"Apa bedanya? Kan sama-sama tisu."
Aku menatap Nadiem malas, benar-benar kehabisan kata-kata. Jadi begini rasanya belanja sama orang yang enggak pernah mempersalahkan budget?
Nadiem mengajakku belanja, berhubung sudah banyak kebutuhan di apartemen yang habis. Awalnya aku tidak berekspektasi apa-apa, toh ini hanya belanja biasa. Ternyata, berbelanja kebutuhan rumah bersama orang yang disayang sangat menyenangkan.

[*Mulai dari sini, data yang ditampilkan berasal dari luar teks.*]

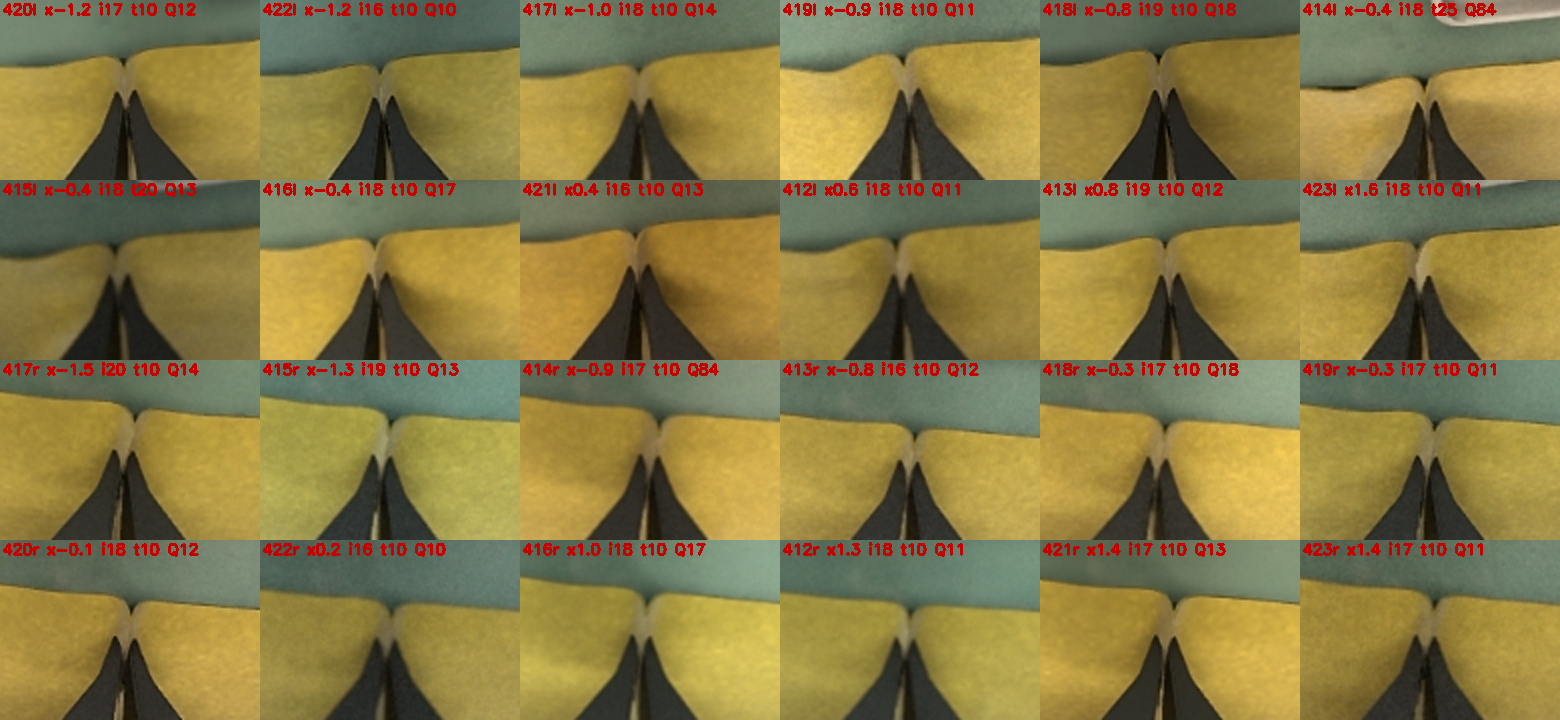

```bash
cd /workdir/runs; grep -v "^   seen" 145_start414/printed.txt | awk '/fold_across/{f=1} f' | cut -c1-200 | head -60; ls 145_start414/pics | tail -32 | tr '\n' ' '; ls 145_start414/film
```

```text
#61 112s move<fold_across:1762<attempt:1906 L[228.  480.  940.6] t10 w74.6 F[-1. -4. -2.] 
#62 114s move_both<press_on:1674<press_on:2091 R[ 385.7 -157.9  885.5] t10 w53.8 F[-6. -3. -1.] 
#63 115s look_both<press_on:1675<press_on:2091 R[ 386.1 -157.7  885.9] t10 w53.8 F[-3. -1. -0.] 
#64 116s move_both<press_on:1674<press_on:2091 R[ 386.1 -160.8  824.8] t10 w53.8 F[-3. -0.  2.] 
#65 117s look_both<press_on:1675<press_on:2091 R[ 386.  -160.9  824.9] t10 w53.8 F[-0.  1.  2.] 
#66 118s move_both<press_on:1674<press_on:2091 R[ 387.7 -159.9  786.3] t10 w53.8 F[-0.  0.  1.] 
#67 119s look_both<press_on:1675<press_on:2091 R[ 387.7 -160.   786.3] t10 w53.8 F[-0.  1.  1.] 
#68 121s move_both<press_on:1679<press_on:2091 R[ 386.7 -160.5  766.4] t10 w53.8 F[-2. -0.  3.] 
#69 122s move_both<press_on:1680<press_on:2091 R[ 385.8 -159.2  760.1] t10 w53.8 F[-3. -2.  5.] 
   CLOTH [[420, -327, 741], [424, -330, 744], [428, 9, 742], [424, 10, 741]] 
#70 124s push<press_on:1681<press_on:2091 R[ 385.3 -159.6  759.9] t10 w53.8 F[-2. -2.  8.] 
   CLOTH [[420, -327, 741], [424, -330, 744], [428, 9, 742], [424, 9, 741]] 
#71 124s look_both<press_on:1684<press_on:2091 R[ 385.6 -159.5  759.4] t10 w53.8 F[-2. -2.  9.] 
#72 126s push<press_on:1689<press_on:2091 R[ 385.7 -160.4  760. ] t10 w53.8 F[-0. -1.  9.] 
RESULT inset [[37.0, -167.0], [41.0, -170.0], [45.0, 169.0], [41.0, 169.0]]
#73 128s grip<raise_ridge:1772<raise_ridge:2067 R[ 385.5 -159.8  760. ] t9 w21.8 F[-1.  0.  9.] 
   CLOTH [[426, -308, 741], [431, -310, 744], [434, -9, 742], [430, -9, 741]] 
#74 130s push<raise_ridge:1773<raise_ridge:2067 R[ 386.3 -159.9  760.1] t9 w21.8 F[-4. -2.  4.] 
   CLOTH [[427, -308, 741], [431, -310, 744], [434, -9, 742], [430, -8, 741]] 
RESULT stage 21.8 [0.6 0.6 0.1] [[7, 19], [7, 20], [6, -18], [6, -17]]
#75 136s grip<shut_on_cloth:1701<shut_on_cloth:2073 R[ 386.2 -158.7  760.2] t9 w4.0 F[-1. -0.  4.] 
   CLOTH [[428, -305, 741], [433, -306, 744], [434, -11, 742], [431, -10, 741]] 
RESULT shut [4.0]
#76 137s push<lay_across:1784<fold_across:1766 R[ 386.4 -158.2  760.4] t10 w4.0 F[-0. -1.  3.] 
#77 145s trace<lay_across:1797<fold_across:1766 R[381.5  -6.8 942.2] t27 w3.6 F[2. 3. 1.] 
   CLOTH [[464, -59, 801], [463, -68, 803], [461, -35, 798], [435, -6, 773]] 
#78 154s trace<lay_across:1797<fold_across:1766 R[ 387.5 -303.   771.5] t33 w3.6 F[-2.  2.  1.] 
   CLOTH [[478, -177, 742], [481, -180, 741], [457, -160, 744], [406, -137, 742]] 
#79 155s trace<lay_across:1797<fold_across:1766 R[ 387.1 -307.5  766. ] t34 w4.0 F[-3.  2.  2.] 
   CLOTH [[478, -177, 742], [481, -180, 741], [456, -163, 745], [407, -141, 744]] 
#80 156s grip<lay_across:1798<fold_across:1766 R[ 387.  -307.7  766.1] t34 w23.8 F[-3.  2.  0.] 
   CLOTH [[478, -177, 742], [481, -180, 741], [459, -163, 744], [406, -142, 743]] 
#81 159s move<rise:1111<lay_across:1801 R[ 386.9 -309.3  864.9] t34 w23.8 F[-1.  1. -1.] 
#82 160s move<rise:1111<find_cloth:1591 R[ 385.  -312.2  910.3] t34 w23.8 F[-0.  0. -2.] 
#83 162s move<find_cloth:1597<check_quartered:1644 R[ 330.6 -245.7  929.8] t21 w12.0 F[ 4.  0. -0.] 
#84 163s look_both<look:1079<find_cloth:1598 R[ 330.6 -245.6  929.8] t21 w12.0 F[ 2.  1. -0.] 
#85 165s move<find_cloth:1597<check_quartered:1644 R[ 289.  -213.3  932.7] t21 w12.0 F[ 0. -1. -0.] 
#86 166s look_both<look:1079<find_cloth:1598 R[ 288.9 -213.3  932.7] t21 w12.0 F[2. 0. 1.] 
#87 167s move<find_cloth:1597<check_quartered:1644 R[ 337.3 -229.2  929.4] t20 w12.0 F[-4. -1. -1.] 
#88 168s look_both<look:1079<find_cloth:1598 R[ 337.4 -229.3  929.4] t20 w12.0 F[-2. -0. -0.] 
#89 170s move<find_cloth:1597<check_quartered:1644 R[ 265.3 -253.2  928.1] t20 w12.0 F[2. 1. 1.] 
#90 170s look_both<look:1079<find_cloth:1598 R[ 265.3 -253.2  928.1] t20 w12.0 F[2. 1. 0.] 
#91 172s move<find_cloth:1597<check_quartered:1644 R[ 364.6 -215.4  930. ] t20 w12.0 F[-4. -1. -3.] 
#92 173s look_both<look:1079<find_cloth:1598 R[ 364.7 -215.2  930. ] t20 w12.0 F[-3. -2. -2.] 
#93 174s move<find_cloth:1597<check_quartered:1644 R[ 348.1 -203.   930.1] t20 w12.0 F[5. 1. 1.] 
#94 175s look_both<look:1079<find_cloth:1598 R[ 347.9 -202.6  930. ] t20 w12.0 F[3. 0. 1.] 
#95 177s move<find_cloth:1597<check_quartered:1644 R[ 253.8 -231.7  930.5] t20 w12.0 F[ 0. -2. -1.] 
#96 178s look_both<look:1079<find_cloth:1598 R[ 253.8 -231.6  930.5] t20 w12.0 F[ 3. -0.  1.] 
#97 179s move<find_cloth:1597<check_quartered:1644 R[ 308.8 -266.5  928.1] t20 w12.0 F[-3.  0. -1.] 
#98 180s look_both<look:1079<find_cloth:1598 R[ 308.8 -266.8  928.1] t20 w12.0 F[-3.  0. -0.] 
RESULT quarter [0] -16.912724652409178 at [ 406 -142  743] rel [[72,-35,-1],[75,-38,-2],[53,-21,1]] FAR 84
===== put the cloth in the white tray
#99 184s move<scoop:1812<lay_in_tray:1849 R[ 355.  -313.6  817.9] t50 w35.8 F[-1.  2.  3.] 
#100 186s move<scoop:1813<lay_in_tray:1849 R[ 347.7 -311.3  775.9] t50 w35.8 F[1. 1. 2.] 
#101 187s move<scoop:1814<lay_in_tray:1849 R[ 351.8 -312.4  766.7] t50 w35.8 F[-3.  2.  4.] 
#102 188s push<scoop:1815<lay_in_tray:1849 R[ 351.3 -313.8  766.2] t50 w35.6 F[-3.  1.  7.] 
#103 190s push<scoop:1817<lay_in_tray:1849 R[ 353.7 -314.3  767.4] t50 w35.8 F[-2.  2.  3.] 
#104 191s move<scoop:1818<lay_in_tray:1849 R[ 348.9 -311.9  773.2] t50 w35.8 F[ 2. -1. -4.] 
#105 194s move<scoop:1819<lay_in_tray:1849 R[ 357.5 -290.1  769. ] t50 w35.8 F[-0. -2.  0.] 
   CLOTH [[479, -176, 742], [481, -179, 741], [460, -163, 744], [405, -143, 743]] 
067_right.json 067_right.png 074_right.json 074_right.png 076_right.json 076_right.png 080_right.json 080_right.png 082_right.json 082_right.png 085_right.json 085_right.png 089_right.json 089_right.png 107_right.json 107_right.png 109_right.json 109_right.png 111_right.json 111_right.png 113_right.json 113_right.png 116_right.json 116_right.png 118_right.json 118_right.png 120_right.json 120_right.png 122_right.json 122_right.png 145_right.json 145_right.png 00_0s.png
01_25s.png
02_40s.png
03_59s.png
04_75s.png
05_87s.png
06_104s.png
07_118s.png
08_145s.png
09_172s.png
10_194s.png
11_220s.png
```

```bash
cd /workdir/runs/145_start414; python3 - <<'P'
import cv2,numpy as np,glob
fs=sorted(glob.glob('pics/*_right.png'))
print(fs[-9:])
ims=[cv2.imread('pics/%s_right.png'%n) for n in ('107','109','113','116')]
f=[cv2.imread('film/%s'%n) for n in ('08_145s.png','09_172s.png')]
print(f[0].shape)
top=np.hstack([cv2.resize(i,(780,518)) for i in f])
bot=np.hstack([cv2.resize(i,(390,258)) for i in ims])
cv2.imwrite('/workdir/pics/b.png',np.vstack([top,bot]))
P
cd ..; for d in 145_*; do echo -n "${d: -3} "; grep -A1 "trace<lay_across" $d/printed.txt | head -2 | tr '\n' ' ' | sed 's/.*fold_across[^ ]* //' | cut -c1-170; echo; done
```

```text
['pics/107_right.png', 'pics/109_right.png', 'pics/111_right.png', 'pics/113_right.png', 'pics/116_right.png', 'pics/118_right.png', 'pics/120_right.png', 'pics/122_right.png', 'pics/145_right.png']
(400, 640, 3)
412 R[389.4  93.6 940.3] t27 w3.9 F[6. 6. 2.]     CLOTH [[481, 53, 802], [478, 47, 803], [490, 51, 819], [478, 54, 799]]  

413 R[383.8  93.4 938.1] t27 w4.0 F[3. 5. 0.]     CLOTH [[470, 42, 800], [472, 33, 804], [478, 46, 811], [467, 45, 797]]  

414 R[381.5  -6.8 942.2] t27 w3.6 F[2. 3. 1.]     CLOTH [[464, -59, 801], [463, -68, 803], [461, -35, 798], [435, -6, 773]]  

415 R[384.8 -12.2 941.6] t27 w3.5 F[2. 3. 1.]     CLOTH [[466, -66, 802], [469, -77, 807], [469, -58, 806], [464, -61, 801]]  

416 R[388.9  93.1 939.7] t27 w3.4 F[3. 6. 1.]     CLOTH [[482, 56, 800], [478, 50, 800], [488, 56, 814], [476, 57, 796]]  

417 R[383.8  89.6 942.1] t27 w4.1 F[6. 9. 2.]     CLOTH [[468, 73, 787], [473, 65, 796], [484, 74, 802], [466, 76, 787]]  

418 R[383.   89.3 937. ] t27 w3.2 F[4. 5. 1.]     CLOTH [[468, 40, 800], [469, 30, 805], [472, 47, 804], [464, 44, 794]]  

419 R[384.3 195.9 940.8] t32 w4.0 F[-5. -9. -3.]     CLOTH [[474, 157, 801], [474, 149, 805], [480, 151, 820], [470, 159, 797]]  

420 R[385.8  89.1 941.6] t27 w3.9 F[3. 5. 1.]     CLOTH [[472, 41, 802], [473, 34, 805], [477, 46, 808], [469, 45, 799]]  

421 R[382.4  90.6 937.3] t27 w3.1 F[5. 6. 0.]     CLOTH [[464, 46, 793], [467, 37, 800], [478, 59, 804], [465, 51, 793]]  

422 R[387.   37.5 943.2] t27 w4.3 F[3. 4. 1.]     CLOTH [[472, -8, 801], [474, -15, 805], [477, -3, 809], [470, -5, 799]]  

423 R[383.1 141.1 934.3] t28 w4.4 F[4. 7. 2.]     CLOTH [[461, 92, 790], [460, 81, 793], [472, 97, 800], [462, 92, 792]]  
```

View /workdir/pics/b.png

Aku bisa membayangkan ini akan menjadi kegiatan rutin. Bayangan itu tidak bisa menghapus senyum di wajahku.
Tidak seharusnya aku memupuk bayangan yang kemungkinan besar tidak akan terjadi. Aku hanya akan terpuruk karena dikecewakan oleh harapanku sendiri.
Aku memang mencintai Nadiem. Perasaannya kepadaku juga terasa nyata. Namun aku tidak bisa mengingkari kenyataan akan adanya jurang besar yang membentang.
"Yang ini lebih mahal." Aku mengambil tisu dari tangannya dan meletakkannya kembali di rak. Sebagai gantinya, aku mengambil tisu lain.
"Cuma beda dua ribu."
Aku meliriknya lewat sudut mata. "Bayangin kamu beli sepuluh barang, beda harganya dua ribu. Totalnya dua puluh ribu, lumayan buat parkir."
Nadiem menyengir lebar, membuatku ingin memeluknya karena gemas.
"Oke, terserah kamu. Aku ngikut aja." Nadiem mengangkat kedua tangannya.
Aku beranjak menuju rak berikutnya, dan Nadiem mengikuti sambil mendorong troli. Sesekali, dia masih saja protes ketika aku membandingkan harga. Sebagai seseorang yang terbiasa hidup hemat, perbedaan harga merupakan hal yang harus diwaspadai.
"Mau beli camilan," celetuknya. Nadiem mendorong troli menuju rak berisi makanan ringan.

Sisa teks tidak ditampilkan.